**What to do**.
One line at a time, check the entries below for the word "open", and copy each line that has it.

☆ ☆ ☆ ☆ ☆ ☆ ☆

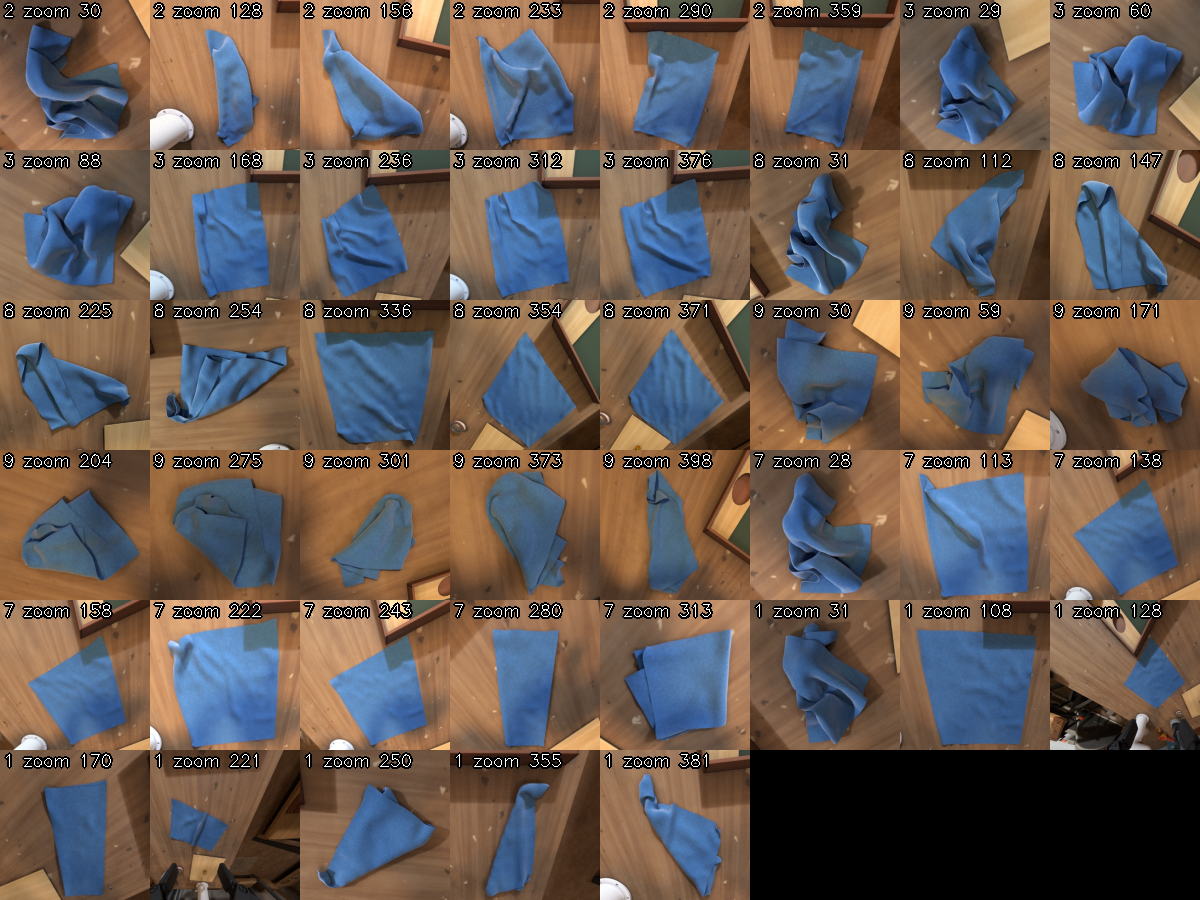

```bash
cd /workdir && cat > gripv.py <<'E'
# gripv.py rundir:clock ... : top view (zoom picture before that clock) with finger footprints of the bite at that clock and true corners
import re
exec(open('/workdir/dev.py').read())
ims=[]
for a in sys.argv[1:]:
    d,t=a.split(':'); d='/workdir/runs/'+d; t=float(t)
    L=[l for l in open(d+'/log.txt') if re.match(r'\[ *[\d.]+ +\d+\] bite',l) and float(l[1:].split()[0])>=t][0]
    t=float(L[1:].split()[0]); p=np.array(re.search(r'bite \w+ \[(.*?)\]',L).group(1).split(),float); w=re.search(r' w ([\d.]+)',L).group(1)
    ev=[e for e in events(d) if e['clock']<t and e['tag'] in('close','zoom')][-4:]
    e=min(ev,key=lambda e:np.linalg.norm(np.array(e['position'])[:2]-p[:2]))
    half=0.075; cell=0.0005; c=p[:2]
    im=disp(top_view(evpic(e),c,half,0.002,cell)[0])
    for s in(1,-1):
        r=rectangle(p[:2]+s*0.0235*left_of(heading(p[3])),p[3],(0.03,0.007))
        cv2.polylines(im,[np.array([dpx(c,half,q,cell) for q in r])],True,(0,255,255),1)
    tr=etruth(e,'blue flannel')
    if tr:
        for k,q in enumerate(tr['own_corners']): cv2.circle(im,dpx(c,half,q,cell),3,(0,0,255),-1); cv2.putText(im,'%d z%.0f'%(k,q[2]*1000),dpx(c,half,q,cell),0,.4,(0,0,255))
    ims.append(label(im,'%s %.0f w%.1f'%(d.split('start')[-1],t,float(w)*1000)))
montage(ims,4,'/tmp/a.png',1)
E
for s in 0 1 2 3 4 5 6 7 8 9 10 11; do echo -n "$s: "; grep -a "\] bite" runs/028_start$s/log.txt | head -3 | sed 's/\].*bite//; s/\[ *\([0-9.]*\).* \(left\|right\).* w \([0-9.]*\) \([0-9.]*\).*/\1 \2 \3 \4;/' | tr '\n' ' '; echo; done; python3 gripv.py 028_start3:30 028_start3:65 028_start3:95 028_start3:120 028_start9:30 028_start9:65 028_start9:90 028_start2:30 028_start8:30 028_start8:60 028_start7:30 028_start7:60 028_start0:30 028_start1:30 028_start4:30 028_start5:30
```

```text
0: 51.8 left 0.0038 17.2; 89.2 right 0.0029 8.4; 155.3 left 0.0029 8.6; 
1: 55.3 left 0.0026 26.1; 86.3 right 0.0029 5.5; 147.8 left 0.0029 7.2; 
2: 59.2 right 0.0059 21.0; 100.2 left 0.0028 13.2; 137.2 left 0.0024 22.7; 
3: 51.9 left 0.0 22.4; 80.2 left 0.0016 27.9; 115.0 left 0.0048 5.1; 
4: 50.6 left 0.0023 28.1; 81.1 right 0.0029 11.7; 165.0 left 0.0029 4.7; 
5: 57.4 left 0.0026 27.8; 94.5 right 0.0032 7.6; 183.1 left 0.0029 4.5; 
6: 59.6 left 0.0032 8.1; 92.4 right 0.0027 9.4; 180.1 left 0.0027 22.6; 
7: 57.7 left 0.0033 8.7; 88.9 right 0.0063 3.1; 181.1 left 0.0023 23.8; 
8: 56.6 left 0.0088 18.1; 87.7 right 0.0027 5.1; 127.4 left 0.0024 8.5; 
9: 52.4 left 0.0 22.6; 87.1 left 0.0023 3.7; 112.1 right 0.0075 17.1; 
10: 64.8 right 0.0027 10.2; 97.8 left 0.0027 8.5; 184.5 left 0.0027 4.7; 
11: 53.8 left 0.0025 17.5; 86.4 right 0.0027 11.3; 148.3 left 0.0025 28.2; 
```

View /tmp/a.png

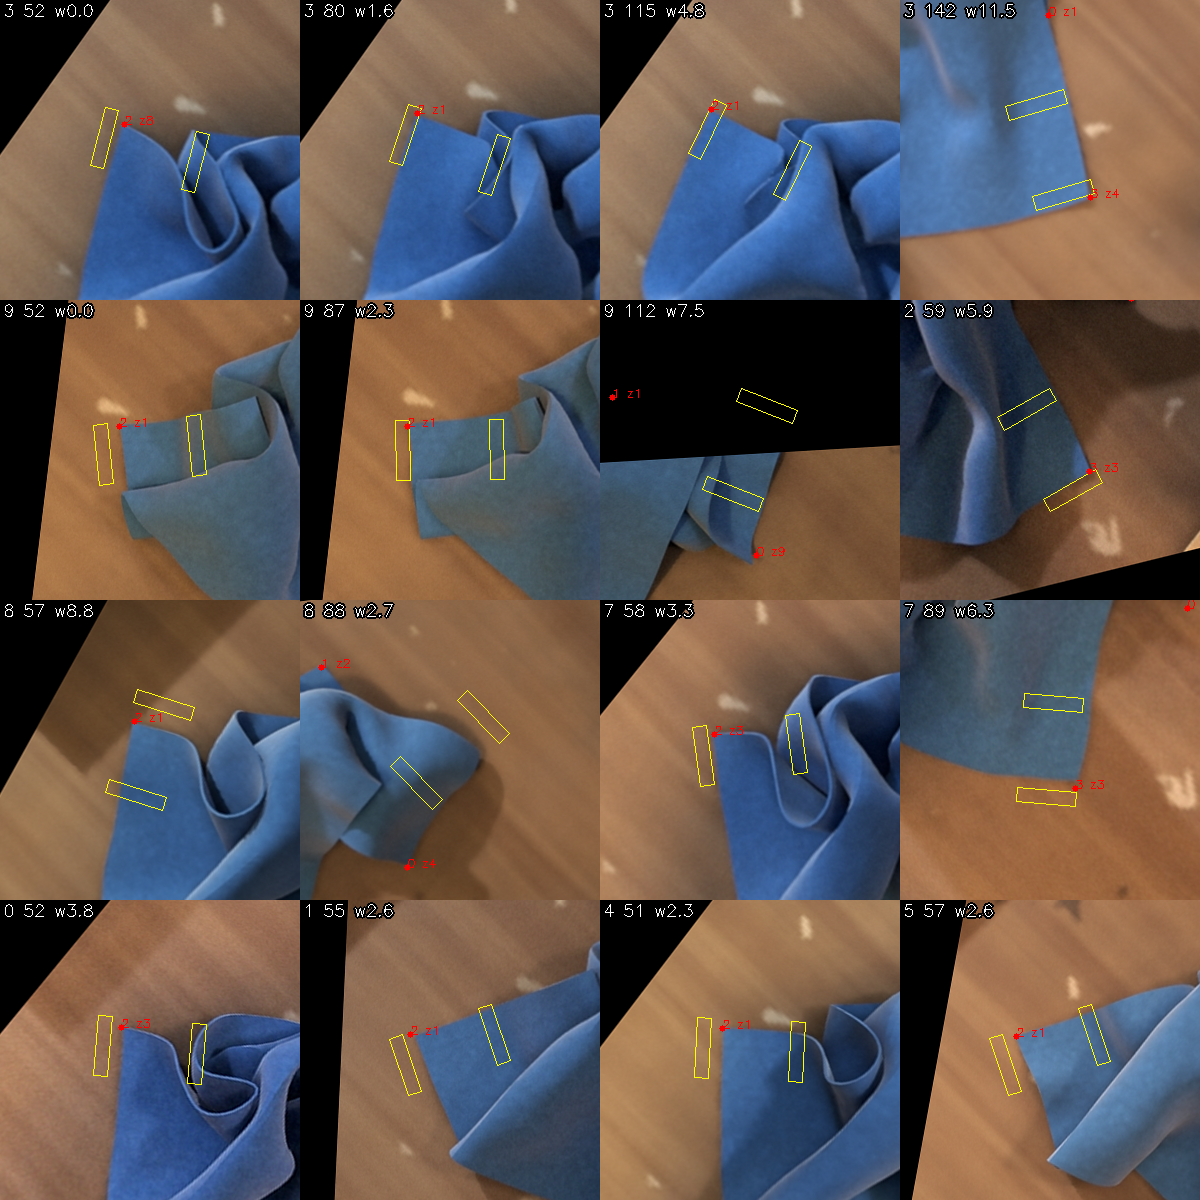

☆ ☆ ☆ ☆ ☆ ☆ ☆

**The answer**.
exec(open('/workdir/dev.py').read())
    L=[l for l in open(d+'/log.txt') if re.match(r'\[ *[\d.]+ +\d+\] bite',l) and float(l[1:].split()[0])>=t][0]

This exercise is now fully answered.